Растерянная физиономия Фёдора Кузьмича вызвала на лице императора весёлую улыбку:
– Я, друг мой, пойду каликой-перехожим по нашей России-матушке, как призывает меня отец, – Государь даже поднял вверх указательный палец. – Поживу сначала в Крыму. Потом, когда всё утихнет, пойду, скажем, под именем странствующего монаха Фёдора Кузьмича в обитель пророка Серафима Саровского и пребуду у него в послушниках. По-моему, придумано неплохо. Вот только без твоей помощи не обойтись.
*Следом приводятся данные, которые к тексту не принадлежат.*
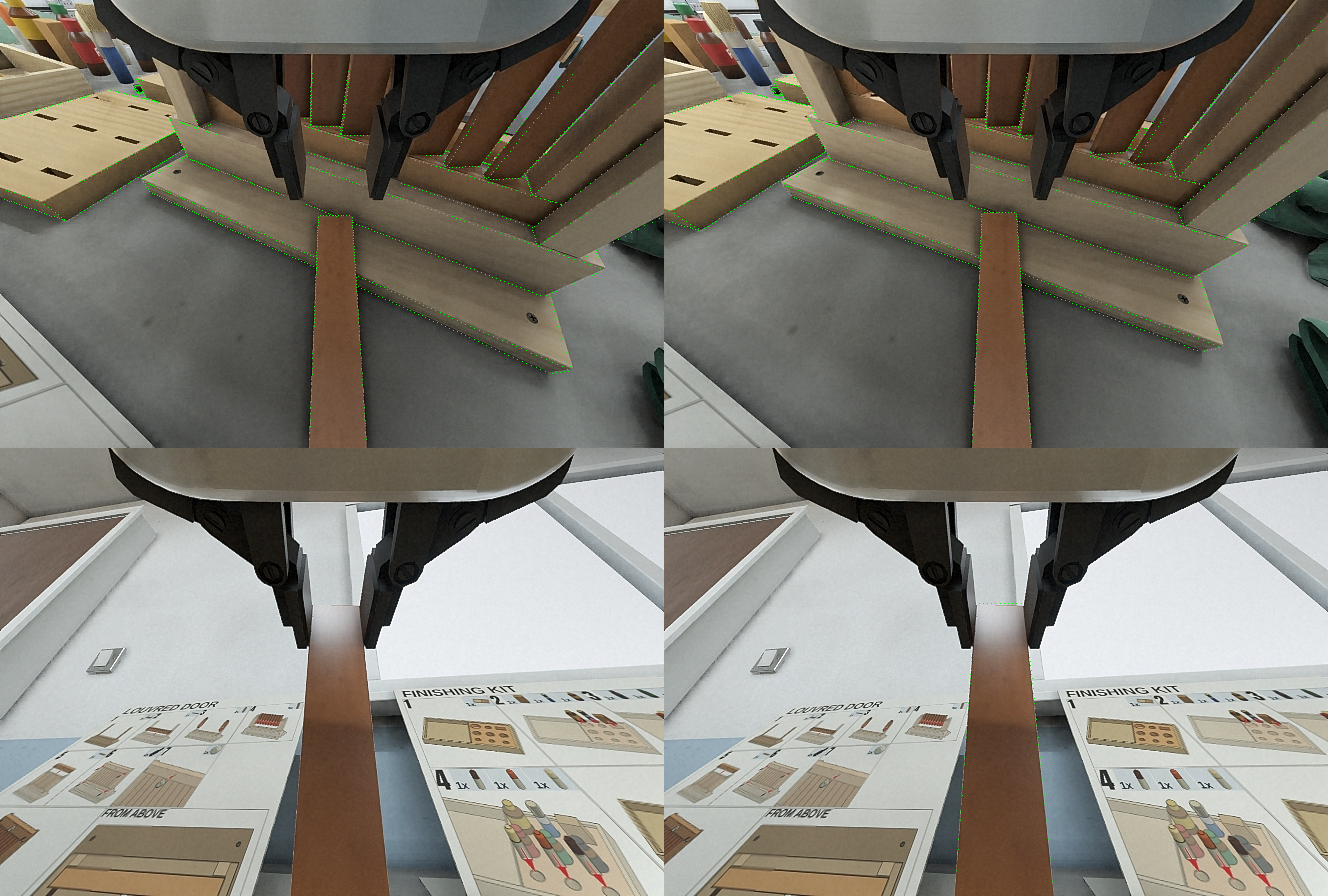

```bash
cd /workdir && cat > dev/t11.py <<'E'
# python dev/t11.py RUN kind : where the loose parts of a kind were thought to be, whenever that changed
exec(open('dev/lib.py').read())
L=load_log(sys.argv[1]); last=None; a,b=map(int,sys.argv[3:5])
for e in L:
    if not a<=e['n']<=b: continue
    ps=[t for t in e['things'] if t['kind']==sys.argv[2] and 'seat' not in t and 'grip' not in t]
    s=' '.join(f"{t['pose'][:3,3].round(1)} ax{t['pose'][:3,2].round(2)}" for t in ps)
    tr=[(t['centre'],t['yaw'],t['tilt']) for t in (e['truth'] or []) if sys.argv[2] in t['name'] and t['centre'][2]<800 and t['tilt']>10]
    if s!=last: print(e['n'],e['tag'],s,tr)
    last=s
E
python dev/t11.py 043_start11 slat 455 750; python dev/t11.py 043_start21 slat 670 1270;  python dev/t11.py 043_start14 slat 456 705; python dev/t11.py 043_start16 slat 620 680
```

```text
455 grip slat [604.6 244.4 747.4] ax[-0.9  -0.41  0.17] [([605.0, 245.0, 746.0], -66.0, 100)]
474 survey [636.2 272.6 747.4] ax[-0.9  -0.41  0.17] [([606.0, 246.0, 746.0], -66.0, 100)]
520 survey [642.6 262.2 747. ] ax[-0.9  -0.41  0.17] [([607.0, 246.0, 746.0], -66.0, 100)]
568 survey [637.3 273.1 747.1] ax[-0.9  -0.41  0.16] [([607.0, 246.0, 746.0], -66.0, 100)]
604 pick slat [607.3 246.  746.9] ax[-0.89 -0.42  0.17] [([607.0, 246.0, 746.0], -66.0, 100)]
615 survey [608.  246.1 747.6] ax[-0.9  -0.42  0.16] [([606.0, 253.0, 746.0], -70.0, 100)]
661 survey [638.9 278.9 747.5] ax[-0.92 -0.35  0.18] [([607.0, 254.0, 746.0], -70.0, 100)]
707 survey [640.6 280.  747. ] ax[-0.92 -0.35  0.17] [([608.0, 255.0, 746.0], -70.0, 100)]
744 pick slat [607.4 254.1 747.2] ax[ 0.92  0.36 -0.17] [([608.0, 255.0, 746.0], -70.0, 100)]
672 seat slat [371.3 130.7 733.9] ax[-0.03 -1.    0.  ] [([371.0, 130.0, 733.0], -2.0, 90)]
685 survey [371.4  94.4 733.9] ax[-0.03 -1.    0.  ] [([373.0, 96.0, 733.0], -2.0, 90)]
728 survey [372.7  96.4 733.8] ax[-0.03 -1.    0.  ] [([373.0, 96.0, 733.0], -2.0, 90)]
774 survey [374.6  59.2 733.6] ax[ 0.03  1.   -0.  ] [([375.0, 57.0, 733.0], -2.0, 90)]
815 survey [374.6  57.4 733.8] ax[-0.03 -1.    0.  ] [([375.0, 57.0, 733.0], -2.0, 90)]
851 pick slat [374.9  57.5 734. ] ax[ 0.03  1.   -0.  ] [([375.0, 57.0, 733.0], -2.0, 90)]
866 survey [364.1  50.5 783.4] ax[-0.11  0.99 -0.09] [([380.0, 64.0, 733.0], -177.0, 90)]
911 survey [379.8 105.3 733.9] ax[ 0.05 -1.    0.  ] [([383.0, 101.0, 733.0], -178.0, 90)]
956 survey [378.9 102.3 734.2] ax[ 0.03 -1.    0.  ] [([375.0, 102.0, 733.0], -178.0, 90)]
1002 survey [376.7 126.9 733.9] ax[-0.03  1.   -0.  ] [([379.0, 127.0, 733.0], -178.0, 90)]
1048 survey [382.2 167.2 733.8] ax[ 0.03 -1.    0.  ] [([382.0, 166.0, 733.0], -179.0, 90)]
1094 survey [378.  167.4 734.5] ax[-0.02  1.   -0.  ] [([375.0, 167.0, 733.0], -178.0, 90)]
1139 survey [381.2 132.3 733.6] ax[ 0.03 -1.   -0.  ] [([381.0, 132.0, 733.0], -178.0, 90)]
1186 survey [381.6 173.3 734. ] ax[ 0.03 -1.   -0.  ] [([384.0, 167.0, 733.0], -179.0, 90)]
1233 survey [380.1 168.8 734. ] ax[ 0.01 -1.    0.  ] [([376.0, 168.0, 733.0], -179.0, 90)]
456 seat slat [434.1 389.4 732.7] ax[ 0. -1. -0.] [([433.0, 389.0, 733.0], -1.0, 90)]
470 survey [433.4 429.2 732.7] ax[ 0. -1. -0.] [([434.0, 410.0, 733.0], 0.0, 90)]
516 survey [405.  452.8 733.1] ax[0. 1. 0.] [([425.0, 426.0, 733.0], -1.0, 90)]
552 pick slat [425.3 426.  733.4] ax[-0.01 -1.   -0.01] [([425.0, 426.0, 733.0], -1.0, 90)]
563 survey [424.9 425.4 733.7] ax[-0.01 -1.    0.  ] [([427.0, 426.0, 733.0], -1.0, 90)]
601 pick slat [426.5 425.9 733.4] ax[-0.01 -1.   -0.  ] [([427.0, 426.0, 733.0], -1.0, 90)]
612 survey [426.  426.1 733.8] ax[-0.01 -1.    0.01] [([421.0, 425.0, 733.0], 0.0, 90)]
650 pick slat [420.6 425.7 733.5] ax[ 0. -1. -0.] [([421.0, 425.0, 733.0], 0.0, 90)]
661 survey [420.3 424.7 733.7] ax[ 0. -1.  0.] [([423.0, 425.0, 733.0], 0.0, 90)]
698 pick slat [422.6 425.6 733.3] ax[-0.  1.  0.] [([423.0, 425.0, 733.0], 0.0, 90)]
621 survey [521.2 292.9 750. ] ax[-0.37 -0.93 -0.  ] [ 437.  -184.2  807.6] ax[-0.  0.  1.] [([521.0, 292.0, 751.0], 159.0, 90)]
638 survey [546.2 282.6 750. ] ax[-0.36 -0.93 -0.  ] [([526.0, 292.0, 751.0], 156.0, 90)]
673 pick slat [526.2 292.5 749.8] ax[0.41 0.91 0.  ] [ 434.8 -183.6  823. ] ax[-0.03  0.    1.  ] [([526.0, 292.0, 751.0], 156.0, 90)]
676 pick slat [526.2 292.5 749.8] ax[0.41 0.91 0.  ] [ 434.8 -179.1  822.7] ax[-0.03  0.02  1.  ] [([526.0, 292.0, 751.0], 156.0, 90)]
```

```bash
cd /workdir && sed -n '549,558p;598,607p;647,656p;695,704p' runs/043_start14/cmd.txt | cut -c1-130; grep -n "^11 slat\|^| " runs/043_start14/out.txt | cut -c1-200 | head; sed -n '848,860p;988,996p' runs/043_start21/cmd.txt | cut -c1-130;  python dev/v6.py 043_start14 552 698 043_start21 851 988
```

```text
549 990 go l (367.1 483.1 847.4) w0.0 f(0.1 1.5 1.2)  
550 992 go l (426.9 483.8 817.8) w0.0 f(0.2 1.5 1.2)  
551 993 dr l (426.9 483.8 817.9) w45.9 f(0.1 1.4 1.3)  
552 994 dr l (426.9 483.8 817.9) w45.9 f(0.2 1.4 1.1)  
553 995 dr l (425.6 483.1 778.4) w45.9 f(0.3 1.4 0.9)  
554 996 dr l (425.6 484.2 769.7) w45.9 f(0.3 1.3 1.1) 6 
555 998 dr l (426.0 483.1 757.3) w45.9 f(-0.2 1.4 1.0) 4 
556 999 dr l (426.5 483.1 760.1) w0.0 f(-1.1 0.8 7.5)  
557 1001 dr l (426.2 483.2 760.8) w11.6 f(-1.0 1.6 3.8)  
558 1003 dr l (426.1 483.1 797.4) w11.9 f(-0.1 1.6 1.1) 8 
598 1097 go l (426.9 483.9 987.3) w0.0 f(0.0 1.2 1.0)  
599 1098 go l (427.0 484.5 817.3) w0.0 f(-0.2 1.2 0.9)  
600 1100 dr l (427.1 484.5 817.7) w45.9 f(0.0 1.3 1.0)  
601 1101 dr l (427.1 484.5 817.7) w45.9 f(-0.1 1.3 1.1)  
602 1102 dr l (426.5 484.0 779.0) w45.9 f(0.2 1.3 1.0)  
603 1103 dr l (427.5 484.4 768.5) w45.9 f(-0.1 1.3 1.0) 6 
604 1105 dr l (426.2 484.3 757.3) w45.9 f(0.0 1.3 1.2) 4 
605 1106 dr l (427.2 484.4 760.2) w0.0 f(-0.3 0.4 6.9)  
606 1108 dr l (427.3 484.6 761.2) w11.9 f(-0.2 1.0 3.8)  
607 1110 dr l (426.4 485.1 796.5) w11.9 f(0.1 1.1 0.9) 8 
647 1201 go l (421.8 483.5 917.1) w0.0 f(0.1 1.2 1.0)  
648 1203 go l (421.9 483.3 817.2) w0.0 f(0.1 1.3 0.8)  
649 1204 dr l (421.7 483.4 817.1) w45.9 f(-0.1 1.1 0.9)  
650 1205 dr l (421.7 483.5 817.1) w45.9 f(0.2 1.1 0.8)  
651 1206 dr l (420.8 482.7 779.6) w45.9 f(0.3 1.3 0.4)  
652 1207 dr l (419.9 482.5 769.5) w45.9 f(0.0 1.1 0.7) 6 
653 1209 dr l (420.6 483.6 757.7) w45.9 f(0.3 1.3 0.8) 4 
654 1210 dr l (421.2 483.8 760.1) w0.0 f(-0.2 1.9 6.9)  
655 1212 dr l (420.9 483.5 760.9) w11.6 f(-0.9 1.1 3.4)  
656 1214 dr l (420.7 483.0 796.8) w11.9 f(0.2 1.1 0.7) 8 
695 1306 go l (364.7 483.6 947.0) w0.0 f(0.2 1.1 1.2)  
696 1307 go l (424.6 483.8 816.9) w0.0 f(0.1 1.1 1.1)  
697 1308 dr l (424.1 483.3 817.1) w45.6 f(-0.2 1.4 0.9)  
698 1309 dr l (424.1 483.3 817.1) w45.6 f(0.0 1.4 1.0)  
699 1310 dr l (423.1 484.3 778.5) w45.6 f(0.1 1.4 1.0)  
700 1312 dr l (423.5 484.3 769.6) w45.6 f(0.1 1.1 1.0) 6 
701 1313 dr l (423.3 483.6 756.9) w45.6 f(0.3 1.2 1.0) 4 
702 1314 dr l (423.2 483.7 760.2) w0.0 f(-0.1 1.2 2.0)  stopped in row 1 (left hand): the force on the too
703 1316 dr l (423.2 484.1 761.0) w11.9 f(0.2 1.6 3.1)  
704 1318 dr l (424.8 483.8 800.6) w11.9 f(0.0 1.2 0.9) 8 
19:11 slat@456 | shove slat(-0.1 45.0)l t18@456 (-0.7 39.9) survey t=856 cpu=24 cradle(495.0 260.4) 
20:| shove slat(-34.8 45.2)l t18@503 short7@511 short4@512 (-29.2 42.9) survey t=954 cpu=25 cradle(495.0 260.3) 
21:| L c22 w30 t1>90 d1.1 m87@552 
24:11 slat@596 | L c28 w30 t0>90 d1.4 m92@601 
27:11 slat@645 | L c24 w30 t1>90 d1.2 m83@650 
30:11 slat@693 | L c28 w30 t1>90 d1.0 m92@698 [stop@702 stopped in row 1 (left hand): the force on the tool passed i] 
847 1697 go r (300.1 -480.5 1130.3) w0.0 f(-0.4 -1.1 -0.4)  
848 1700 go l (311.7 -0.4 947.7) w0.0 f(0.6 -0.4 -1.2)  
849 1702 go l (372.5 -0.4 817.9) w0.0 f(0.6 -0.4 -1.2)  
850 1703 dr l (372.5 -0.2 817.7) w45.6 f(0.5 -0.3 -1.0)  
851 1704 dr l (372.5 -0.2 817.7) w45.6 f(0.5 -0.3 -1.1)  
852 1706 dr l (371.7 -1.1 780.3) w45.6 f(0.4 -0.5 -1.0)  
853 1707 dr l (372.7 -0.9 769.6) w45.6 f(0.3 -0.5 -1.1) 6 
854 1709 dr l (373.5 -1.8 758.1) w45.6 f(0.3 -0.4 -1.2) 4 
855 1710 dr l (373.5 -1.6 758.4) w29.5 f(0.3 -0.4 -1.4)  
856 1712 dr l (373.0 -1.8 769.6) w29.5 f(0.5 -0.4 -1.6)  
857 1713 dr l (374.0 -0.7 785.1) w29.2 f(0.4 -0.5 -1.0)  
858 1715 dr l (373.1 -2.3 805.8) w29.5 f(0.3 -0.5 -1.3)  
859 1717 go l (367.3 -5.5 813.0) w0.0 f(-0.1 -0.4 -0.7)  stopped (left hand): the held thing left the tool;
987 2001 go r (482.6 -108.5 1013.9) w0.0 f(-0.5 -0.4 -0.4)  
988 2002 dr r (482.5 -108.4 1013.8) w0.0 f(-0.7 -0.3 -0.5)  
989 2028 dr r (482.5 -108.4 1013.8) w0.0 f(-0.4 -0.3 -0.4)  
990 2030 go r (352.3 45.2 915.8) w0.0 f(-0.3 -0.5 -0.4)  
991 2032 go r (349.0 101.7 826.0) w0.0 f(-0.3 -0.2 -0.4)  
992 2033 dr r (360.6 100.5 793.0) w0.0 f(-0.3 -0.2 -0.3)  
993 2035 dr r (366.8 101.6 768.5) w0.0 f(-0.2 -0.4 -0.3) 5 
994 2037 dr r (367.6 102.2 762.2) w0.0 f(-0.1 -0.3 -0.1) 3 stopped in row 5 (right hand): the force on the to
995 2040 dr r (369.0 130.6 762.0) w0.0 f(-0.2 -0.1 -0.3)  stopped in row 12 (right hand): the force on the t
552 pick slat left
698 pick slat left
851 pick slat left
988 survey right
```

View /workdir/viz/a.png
– Не могу я, your lordship,[12] – возопил камергер. – Я, родился казаком и сам за вас жизни не жалел. Вы за заслуги мои возвысили меня до чина камергера, равнодействующим генеральскому званию, а сейчас… Что хотите делайте, а не сумею народ обмануть!
– Сумеешь, Фёдор Кузьмич, сумеешь, – уверенно подчеркнул император. – Тогда и заговорщикам меня умертвить не удастся, и брат мой Константин… нет, я хотел сказать Николай, взойдя на престол, сможет им хвосты накрутить! Так что это отнюдь не сумасбродное желание капризного самодержца, а слово и дело во имя исцеления Государства Российского. Поэтому, ежели тебе дорога Россия, то делай, как велено. А мне… мне Бог поможет…
– А не лучше ли будет, Государь, – робко предложил камергер, – дождаться смерти Струменского, никуда не выезжая? Потом подкупить врачей, и они привезут в ванне ночью тело унтер-офицера, и мы его подменим прямо здесь, в ваших покоях.
– Э-э, нет, господин хороший, – поморщился Александр. – Мне даже откровение было – оттуда! – Он снова поднял указательный палец вверх и остро взглянул на камергера: – Понимаешь, если тело моё привезут в военный госпиталь в закрытом гробу, то никто особо просить не будет о вскрытии крышки, разве что императрица. Моя матушка Мария Фёдоровна сразу доставленный гроб вскрывать не прикажет. А Елизавета Алексеевна сама сейчас больна чахоткой и ей не до того. Впрочем, она со мной в Таганрог поедет, но позже. А если ухаживать за телом слуги будут здесь, в моей опочивальне, то соберётся чуть ли не весь двор, включая низших лакеев. Кто-нибудь да заметит раны от шпицрутенов на спине. Мало ли что! Так что, с Божьей помощью, поездка моя состоится. Ты же проследишь, чтобы тело преставившегося Струменского держали на льду. А меня, думаю, доставят в Петербург к тому времени, когда Господь повелит. Так что, Фёдор Кузьмич, выручай. Надежда только на тебя, потому как я давно уже не верю даже Преображенцам и Семёновцам, памятуя о смерти моего батюшки. Но в Евангелии сказано, что если двое собрались во Имя Господа нашего, там и Бог между ними.
– Так ведь это же о брачном союзе сказано, ваше величество!
– У нас тоже союз, – возразил Государь. – Только дела наши послужат спасению державы от смут. Ну, с Богом…
Вскоре, после недолгих приготовлений к поездке в Таганрог, Государь забылся сном, и ему привиделось, что из Петербурга ведут две дороги. По обеим шёл он сам. Только по одной в сопровождении толпы лакеев, слуг и почитателей, а по другой – в монашеском подряснике, с котомкой за плечами и длинным посохом в руке, украшенным медным набалдашником с крестом. Даже во сне Александр, не колеблясь, выбрал вторую дорогу – коль выпало нести крест свой в странствиях, так от этого никуда не денешься.
Глава 2
Давид шёл сонной Москвой никуда не спеша и не слишком глядя по какой улице сейчас идёт. Незапланированные прогулки давно уже были для него особым допингом. Радовало ещё, что ночная Москва вроде бы утихомирилась и в людных местах давно уже не вспыхивали никакие разборки за передел «крыш», а лицам кавказской национальности, заполонившим столицу, неожиданно укоротили руки начальствующие органы новой полиции. Хотя какая она, к лешему, новая?! Государственное коммунистическое правительство в 90-х годах прошлого века старым казачьим способом сменило свои таблички на «демократов», а теперь и менты превратились в пентов или в понтов, только и всего. Но небольшая встряска исполнительных органов не прошла незамеченной.